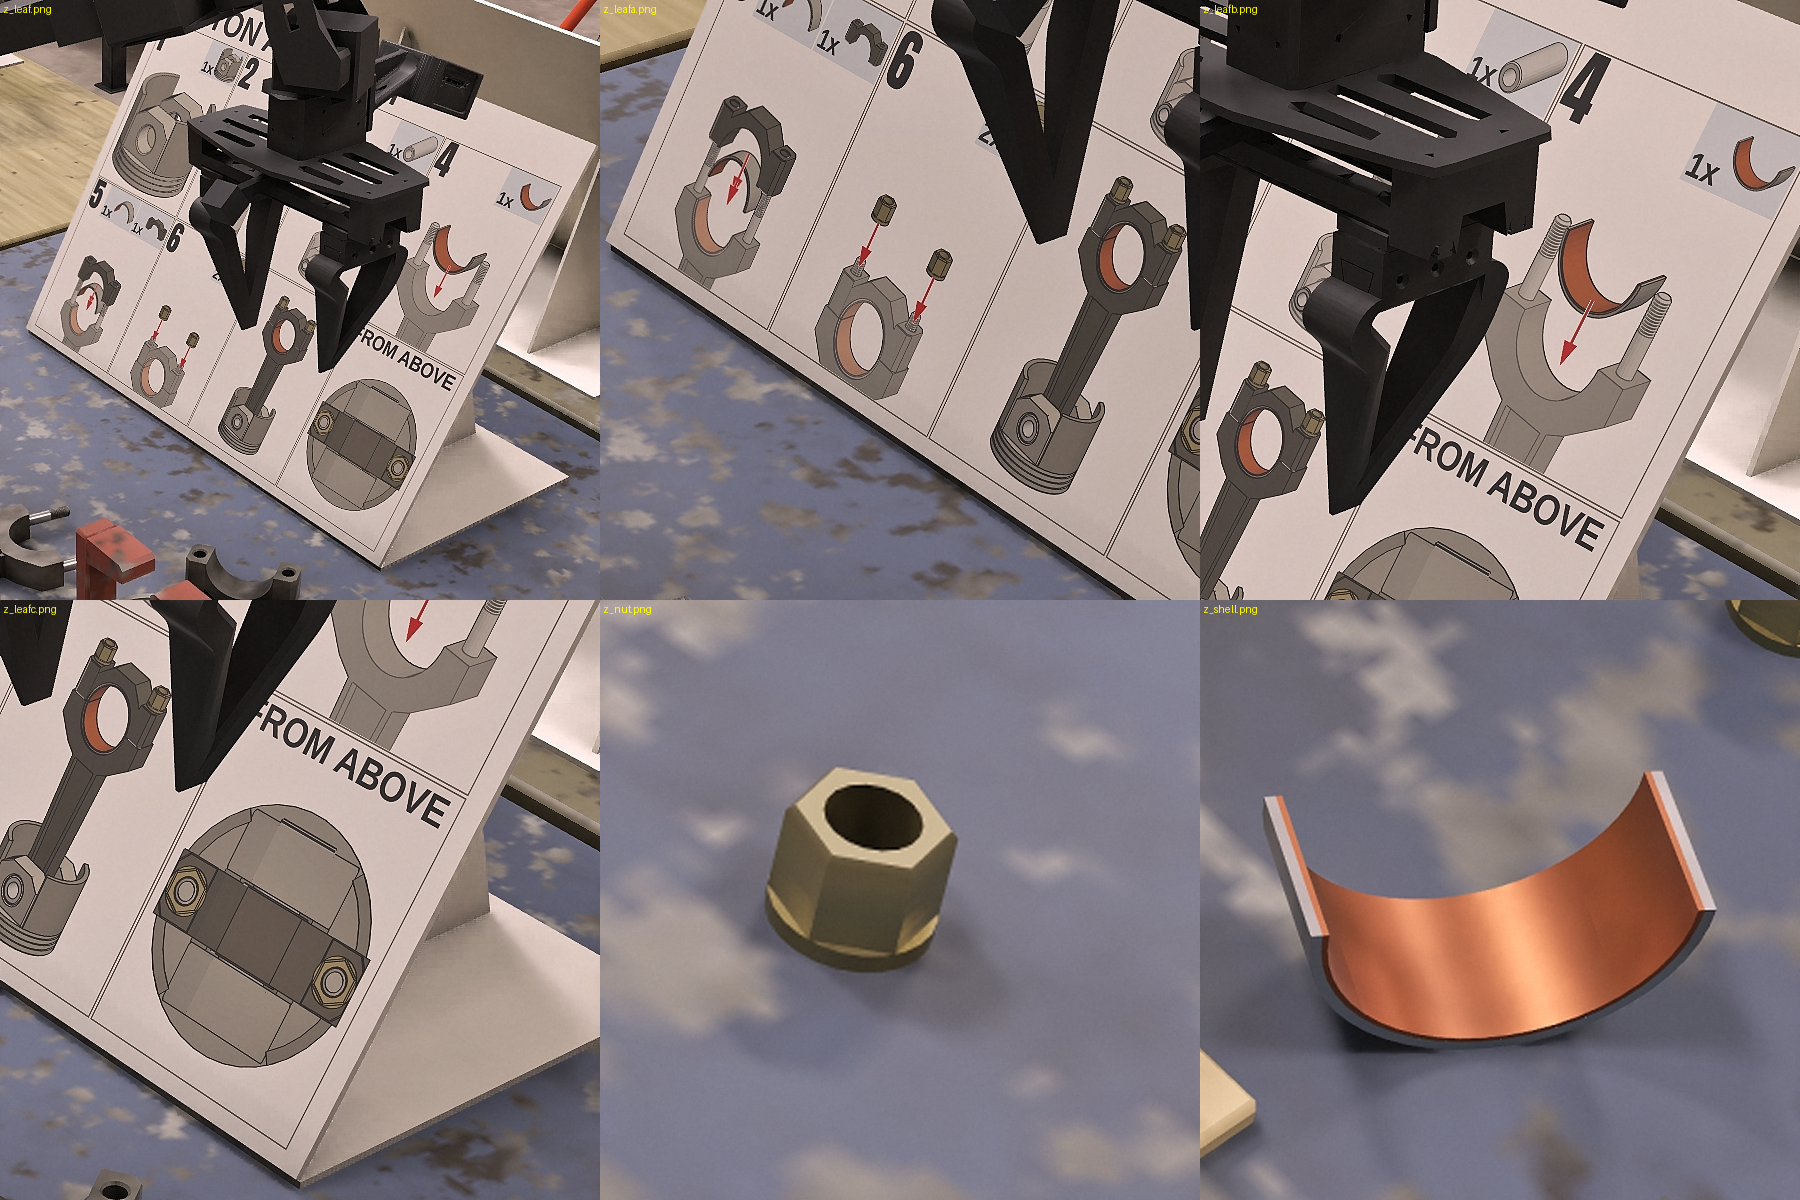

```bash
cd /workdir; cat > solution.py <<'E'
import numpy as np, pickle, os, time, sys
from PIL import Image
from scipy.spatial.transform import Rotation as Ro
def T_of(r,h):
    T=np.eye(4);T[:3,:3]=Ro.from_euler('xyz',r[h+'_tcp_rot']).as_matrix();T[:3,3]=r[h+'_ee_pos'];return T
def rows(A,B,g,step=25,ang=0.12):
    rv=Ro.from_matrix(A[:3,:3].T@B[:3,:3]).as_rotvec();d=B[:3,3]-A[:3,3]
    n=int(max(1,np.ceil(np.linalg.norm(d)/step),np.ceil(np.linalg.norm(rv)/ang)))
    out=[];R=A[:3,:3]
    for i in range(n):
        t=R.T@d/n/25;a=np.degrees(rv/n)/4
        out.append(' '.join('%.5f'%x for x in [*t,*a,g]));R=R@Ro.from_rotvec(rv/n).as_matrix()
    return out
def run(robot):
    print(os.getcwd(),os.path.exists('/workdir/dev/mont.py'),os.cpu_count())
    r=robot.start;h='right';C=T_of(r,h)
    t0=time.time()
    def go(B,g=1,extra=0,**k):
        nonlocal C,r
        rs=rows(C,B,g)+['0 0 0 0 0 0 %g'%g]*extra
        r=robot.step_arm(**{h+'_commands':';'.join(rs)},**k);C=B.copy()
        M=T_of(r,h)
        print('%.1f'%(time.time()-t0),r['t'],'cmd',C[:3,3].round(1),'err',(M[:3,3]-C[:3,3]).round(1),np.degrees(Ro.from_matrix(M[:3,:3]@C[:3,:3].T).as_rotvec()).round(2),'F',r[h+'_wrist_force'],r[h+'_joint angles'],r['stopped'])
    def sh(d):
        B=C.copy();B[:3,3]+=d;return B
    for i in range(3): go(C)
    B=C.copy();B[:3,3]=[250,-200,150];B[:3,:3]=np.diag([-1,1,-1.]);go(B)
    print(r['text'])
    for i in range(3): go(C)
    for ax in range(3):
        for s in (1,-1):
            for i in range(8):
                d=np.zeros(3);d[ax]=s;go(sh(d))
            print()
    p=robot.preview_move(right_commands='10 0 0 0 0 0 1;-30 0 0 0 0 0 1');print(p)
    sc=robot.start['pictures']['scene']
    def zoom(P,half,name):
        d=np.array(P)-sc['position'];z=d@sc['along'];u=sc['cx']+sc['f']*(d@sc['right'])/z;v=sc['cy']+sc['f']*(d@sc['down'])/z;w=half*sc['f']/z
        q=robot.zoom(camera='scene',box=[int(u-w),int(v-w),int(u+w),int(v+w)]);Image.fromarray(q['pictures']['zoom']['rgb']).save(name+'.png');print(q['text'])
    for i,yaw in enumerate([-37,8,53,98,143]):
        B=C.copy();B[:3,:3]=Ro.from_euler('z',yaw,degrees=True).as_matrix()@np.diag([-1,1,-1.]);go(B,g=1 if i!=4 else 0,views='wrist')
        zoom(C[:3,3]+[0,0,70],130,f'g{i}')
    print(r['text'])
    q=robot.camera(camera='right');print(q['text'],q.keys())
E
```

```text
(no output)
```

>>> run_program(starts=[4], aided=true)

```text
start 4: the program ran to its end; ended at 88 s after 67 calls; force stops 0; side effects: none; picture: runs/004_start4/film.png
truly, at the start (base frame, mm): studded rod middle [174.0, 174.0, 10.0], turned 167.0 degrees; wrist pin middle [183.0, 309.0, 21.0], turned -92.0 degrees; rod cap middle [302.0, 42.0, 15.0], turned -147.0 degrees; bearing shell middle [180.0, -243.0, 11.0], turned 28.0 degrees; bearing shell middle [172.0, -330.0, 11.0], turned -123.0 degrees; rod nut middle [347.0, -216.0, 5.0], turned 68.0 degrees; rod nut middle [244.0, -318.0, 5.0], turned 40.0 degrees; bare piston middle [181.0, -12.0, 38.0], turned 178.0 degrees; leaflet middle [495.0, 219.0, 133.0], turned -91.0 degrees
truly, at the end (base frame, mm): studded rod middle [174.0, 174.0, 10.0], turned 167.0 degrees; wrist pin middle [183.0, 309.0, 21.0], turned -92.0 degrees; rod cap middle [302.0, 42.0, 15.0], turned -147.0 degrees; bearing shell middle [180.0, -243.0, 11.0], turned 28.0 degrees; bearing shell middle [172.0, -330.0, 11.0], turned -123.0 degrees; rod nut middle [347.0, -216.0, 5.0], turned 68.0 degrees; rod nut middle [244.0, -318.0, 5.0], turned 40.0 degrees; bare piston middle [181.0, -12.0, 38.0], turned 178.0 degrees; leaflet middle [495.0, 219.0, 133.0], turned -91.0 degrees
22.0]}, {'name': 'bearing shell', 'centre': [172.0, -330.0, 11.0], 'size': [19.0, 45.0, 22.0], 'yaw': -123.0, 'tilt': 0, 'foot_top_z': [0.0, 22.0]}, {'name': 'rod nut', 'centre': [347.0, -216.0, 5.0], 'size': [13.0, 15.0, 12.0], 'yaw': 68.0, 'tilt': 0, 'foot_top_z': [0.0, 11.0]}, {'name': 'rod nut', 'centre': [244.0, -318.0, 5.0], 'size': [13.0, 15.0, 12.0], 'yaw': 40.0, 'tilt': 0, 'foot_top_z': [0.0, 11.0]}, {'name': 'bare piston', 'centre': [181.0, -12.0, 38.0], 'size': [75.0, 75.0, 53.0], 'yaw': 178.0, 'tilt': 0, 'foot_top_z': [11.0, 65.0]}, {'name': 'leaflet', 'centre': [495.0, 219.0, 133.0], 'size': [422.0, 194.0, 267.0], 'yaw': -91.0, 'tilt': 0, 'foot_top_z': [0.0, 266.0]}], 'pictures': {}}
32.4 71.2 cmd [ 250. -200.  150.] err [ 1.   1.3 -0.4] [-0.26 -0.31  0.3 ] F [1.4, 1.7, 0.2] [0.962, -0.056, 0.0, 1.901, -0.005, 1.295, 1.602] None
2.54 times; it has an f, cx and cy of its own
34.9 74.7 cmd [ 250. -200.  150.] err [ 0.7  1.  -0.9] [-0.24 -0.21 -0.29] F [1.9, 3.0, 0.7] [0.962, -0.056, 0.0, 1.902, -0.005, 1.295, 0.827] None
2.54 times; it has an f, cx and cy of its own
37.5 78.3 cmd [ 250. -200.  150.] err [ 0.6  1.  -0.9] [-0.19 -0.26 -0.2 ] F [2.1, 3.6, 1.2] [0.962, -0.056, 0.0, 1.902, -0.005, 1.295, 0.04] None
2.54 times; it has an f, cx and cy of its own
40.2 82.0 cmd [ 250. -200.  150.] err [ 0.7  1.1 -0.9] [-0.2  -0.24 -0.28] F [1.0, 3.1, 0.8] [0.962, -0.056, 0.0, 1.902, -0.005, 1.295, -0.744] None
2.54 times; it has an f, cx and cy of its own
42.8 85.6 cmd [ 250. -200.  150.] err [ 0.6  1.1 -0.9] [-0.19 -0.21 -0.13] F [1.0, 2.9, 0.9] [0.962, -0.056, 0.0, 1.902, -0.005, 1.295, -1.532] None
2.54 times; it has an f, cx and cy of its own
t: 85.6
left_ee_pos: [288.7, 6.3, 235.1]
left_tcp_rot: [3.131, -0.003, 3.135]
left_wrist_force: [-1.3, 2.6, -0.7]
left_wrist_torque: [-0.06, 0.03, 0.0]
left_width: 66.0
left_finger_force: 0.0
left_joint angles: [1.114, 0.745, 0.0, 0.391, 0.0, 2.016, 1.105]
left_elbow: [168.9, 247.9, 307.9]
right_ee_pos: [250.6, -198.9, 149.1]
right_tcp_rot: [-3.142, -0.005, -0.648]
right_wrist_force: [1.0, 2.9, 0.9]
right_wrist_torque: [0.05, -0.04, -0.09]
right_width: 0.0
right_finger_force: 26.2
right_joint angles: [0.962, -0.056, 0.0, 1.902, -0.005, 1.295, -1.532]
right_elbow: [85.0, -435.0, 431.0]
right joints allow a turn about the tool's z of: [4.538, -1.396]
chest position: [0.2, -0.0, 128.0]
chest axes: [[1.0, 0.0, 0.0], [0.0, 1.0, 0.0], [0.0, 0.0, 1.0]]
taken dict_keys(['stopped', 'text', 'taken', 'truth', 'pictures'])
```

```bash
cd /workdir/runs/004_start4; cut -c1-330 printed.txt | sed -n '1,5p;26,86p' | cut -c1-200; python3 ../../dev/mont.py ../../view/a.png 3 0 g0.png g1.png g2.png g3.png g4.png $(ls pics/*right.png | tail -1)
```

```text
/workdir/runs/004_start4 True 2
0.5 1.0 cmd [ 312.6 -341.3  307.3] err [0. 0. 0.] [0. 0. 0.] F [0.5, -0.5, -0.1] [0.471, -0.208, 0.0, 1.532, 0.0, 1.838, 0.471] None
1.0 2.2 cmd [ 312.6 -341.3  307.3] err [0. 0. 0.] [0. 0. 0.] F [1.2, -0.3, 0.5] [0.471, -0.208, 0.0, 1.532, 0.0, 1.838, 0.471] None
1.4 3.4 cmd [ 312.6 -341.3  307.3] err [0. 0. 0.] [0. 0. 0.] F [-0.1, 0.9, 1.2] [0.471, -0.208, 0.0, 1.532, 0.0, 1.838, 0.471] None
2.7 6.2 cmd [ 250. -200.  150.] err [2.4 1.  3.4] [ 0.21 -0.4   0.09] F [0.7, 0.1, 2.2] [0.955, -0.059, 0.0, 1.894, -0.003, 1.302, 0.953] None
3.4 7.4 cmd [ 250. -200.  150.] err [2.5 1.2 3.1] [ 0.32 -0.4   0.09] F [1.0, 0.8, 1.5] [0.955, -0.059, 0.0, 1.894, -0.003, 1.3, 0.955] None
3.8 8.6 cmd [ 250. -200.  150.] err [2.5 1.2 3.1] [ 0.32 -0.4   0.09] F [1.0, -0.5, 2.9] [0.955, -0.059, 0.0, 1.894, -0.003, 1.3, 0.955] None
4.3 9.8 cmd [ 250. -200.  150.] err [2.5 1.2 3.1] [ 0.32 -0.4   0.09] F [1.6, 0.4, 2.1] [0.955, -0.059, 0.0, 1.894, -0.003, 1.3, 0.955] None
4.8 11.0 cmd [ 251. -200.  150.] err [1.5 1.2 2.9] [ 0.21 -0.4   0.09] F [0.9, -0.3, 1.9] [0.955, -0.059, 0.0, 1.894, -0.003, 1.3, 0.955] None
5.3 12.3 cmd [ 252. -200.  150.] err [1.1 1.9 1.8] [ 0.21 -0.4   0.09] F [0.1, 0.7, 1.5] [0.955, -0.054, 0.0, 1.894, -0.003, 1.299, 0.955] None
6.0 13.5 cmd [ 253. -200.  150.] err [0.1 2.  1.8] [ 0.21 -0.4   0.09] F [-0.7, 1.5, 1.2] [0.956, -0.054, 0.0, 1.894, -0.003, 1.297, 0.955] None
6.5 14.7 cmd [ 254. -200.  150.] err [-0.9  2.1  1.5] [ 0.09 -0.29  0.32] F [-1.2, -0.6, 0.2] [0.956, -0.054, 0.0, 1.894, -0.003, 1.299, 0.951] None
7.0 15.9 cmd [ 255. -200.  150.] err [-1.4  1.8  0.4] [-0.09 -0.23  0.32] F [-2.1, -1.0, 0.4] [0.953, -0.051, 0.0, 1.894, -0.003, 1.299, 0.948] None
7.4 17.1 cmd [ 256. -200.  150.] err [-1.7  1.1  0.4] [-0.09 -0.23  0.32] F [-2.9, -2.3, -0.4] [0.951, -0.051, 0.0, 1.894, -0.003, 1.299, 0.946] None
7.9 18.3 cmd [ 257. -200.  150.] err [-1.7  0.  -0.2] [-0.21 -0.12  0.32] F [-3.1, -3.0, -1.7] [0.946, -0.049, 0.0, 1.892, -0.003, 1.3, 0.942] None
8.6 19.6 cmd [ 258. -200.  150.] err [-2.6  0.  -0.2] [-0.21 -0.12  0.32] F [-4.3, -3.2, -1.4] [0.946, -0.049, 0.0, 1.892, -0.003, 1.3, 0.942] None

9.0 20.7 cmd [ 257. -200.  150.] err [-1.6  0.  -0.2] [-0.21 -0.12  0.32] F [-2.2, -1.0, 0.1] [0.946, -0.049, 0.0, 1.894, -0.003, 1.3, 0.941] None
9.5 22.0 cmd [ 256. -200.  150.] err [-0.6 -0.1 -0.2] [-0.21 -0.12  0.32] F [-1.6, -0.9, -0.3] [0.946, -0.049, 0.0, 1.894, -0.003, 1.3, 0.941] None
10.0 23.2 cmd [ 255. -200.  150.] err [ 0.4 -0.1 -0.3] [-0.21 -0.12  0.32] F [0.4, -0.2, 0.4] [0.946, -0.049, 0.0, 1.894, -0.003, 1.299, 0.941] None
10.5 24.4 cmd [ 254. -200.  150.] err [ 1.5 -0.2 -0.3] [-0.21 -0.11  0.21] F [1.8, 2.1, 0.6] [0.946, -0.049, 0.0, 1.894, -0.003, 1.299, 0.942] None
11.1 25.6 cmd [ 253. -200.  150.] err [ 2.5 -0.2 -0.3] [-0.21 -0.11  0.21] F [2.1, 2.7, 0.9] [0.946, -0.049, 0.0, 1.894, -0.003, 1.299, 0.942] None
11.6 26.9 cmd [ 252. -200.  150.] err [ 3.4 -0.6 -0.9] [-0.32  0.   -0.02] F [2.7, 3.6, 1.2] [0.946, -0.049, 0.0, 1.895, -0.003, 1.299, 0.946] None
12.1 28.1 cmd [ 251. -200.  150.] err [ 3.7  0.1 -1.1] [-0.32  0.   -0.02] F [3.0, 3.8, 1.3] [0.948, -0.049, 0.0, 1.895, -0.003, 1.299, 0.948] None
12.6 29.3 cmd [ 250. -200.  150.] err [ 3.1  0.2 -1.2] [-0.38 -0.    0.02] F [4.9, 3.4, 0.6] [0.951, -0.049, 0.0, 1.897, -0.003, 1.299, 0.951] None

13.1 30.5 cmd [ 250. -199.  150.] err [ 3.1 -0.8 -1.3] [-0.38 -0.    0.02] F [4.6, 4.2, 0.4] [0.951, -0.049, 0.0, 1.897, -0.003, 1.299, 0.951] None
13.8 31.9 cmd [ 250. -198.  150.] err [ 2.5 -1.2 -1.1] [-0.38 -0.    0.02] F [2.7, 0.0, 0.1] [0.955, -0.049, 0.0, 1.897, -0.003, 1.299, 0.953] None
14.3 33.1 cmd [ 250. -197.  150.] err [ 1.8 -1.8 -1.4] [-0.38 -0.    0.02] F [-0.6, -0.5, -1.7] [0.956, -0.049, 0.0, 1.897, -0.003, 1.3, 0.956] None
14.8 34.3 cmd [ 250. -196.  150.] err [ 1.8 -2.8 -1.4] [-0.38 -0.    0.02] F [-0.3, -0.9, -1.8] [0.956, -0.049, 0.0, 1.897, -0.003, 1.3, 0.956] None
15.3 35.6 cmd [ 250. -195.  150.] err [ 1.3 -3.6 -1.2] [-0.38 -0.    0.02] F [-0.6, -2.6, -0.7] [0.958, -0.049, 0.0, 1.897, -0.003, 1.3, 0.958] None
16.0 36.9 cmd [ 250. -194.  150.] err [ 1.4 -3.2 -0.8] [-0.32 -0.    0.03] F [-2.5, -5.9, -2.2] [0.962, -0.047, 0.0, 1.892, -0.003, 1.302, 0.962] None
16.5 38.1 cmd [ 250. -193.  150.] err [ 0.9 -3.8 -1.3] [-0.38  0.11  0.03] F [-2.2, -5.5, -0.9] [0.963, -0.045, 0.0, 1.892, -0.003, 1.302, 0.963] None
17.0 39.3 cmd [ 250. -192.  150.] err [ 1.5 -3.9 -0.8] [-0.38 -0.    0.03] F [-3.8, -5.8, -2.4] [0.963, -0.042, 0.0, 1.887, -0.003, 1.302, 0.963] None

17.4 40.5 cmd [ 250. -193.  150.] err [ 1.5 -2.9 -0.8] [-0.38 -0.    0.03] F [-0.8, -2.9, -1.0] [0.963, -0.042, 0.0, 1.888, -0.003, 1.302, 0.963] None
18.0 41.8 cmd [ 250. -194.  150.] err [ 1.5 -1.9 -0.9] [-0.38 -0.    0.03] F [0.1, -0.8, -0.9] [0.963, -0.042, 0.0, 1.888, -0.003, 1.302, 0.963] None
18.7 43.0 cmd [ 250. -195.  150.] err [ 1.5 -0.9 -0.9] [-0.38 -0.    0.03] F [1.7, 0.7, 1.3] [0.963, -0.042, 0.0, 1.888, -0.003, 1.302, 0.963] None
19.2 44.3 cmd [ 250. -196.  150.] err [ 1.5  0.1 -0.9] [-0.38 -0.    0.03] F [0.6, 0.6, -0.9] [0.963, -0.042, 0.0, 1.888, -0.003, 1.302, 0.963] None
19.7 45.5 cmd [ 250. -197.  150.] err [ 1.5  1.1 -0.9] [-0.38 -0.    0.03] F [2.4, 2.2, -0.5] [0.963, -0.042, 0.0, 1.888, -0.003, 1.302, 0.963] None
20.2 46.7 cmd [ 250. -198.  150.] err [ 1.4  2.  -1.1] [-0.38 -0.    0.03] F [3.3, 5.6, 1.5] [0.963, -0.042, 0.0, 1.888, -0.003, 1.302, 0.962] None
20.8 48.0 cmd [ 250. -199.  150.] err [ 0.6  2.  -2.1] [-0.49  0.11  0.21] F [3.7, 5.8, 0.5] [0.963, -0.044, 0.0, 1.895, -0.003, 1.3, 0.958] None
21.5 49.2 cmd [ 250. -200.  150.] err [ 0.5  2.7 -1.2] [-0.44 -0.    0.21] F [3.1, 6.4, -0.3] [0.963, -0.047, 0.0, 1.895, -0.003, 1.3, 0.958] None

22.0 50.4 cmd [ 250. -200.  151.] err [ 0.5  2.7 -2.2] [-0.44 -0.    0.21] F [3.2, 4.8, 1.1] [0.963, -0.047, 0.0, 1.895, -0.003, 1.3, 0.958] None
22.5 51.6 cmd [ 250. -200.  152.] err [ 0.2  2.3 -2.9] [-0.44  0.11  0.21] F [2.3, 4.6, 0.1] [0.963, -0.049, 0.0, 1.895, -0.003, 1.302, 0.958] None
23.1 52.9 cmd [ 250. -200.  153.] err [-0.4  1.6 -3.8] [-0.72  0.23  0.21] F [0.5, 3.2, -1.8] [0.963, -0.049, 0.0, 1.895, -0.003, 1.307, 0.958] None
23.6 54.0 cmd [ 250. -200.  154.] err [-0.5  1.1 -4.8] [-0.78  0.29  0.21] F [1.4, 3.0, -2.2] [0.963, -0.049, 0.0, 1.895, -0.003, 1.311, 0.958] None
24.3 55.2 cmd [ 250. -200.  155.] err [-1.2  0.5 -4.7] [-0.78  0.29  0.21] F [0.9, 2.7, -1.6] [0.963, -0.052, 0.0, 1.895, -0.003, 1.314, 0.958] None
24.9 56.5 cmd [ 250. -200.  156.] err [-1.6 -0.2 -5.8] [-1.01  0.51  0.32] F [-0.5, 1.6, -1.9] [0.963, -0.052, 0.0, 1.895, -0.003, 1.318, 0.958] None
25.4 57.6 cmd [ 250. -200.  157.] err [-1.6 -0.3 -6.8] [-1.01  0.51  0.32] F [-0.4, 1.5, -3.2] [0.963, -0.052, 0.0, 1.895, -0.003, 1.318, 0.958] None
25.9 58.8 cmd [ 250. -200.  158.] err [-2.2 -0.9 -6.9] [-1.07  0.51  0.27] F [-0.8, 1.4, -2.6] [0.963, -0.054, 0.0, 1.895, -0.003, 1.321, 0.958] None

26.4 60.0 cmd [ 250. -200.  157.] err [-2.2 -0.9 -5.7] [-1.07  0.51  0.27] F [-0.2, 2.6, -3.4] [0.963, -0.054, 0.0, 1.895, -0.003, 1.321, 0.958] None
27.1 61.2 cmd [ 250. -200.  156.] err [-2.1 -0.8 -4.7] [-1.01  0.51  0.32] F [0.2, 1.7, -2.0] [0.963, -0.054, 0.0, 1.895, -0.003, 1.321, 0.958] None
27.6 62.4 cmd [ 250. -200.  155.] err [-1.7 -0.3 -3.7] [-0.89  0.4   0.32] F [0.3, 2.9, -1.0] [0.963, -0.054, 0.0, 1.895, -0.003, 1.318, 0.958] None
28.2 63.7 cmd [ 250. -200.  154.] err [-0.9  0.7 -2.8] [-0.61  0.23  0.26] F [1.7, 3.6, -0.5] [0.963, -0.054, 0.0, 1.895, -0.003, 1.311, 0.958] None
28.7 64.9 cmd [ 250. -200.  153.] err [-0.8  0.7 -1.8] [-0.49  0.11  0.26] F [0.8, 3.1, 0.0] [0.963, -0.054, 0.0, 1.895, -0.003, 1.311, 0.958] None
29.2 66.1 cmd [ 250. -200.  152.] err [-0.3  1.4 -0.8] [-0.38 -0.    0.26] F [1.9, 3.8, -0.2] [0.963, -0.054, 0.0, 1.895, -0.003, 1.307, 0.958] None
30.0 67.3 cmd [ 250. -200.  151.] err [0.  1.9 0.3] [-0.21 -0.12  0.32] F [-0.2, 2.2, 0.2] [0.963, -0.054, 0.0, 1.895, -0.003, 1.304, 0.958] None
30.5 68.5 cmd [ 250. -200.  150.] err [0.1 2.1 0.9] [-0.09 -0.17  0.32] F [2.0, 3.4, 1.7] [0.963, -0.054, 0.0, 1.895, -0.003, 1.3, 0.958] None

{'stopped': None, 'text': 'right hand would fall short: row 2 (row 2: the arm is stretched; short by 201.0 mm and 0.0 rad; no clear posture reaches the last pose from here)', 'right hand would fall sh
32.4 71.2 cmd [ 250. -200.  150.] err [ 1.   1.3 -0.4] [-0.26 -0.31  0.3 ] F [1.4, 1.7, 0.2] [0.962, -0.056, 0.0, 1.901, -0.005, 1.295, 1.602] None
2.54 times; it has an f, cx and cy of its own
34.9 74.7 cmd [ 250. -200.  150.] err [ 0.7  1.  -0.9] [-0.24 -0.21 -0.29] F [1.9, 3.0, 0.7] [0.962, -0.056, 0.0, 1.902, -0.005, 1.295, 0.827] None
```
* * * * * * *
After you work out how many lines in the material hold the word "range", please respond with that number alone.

5